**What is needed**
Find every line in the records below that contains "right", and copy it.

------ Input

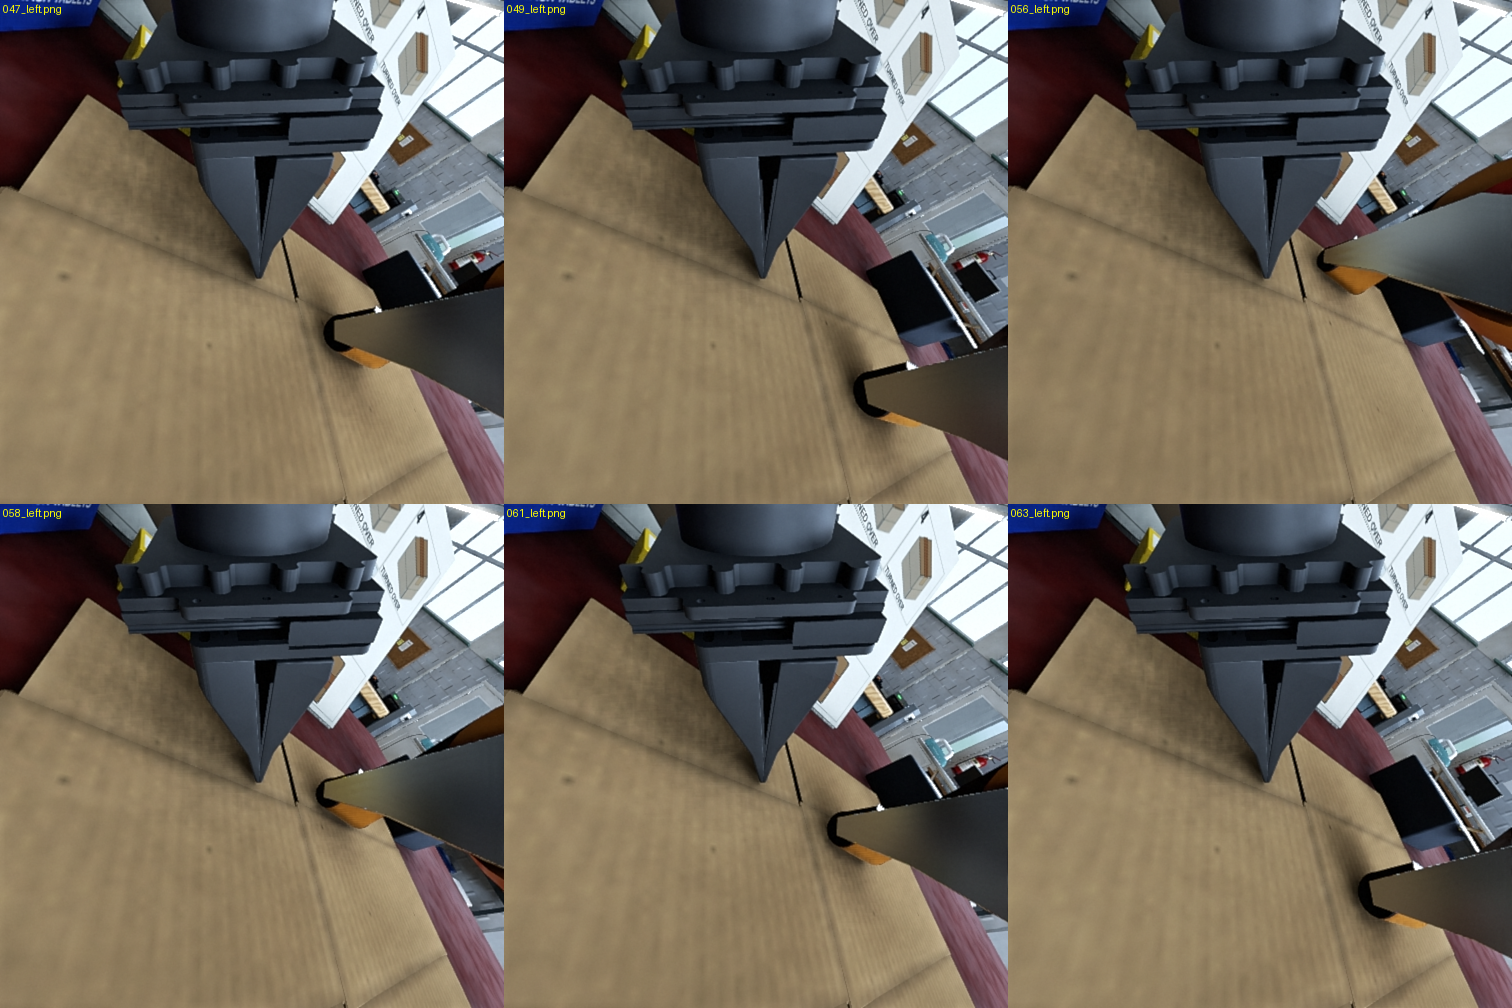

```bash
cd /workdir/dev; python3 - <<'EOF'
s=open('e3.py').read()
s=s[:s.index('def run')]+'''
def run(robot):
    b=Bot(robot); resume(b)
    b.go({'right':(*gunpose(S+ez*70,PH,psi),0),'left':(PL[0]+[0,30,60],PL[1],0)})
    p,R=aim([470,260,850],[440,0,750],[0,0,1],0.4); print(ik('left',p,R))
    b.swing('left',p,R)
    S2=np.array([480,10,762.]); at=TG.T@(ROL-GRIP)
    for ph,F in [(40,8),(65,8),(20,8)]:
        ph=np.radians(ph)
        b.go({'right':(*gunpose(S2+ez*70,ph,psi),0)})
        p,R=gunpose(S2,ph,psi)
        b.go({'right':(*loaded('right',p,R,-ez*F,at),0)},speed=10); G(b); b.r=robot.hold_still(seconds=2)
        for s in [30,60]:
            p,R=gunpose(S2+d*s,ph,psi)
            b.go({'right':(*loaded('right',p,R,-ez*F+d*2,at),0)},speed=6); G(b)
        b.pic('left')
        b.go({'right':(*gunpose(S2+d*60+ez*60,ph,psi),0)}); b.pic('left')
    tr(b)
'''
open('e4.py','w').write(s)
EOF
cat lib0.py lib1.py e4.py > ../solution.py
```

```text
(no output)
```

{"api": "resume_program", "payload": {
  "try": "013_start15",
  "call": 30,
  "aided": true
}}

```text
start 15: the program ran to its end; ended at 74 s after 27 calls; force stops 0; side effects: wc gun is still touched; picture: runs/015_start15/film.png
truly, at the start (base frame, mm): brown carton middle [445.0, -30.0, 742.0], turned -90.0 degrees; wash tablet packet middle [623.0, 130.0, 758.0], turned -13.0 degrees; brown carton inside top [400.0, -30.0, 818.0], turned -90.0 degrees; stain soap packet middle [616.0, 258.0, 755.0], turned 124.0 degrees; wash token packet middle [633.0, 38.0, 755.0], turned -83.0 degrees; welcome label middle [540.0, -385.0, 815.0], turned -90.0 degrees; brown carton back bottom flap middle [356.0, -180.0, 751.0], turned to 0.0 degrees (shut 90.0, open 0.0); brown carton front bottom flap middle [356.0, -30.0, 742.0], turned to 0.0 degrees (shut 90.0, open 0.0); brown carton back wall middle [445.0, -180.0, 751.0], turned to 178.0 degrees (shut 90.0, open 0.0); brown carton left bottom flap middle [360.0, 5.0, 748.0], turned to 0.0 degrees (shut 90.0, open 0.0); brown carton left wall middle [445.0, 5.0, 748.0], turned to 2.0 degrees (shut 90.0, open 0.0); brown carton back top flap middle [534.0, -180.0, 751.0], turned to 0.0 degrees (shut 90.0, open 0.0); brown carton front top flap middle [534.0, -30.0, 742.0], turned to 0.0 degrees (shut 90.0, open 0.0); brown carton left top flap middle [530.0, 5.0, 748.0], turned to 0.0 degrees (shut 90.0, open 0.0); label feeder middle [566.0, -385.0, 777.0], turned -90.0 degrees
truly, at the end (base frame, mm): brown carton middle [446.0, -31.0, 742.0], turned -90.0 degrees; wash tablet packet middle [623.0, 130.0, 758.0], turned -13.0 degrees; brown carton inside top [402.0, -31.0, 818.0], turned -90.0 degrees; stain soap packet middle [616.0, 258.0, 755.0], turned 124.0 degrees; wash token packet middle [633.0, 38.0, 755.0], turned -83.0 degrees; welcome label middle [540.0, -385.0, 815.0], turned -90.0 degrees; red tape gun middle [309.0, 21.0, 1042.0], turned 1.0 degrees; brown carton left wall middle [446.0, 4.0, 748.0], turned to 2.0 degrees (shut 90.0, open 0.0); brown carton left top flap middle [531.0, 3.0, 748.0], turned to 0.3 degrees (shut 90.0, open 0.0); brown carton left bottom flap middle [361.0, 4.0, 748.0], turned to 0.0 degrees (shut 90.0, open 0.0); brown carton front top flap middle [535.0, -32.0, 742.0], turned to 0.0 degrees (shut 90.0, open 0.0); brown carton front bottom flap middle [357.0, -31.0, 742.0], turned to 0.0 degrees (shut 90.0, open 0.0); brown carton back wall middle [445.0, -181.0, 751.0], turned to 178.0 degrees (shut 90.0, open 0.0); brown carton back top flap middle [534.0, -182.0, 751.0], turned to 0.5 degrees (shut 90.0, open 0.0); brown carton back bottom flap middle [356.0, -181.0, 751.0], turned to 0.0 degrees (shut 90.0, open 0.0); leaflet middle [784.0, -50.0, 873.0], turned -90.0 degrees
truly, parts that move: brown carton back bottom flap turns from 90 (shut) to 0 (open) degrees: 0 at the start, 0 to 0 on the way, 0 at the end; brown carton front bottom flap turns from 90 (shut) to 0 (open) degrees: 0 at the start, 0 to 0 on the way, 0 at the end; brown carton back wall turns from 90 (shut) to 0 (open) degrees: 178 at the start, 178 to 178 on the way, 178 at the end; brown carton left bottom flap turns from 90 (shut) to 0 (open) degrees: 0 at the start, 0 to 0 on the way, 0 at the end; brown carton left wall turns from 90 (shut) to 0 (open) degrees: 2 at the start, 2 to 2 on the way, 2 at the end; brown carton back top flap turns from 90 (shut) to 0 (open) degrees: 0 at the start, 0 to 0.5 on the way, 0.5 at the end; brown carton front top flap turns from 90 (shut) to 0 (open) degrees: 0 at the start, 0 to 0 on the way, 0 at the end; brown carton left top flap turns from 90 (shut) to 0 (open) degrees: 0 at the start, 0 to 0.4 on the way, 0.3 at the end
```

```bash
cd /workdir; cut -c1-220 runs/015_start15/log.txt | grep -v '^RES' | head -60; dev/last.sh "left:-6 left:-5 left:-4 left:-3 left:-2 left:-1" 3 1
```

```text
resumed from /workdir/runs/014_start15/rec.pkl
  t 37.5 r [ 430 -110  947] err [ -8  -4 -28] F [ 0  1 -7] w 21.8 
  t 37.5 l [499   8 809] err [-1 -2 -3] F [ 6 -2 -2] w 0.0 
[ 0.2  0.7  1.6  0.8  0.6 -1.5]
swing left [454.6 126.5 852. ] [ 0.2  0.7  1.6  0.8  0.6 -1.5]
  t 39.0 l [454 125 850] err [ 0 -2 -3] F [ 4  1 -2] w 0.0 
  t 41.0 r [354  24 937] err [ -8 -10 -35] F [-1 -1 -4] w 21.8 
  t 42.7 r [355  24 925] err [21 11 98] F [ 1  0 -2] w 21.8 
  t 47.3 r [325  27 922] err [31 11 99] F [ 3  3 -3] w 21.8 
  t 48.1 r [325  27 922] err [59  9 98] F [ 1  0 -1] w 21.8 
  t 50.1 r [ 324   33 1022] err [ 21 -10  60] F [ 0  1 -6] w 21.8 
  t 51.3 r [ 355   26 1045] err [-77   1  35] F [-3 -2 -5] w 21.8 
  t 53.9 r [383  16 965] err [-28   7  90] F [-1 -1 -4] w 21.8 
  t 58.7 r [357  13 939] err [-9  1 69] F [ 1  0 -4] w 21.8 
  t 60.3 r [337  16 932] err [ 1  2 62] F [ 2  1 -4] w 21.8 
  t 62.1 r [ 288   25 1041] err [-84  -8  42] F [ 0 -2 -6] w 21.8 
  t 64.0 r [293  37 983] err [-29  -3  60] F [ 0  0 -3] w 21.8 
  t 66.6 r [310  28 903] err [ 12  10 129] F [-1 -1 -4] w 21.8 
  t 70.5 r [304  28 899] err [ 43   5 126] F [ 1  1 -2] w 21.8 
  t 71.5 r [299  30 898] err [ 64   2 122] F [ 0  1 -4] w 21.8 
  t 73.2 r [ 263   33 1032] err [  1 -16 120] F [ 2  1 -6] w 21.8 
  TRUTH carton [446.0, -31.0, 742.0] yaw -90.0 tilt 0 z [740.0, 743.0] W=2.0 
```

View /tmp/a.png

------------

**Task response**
    b.go({'right':(*gunpose(S+ez*70,PH,psi),0),'left':(PL[0]+[0,30,60],PL[1],0)})
        b.go({'right':(*gunpose(S2+ez*70,ph,psi),0)})
        b.go({'right':(*loaded('right',p,R,-ez*F,at),0)},speed=10); G(b); b.r=robot.hold_still(seconds=2)
            b.go({'right':(*loaded('right',p,R,-ez*F+d*2,at),0)},speed=6); G(b)
        b.go({'right':(*gunpose(S2+d*60+ez*60,ph,psi),0)}); b.pic('left')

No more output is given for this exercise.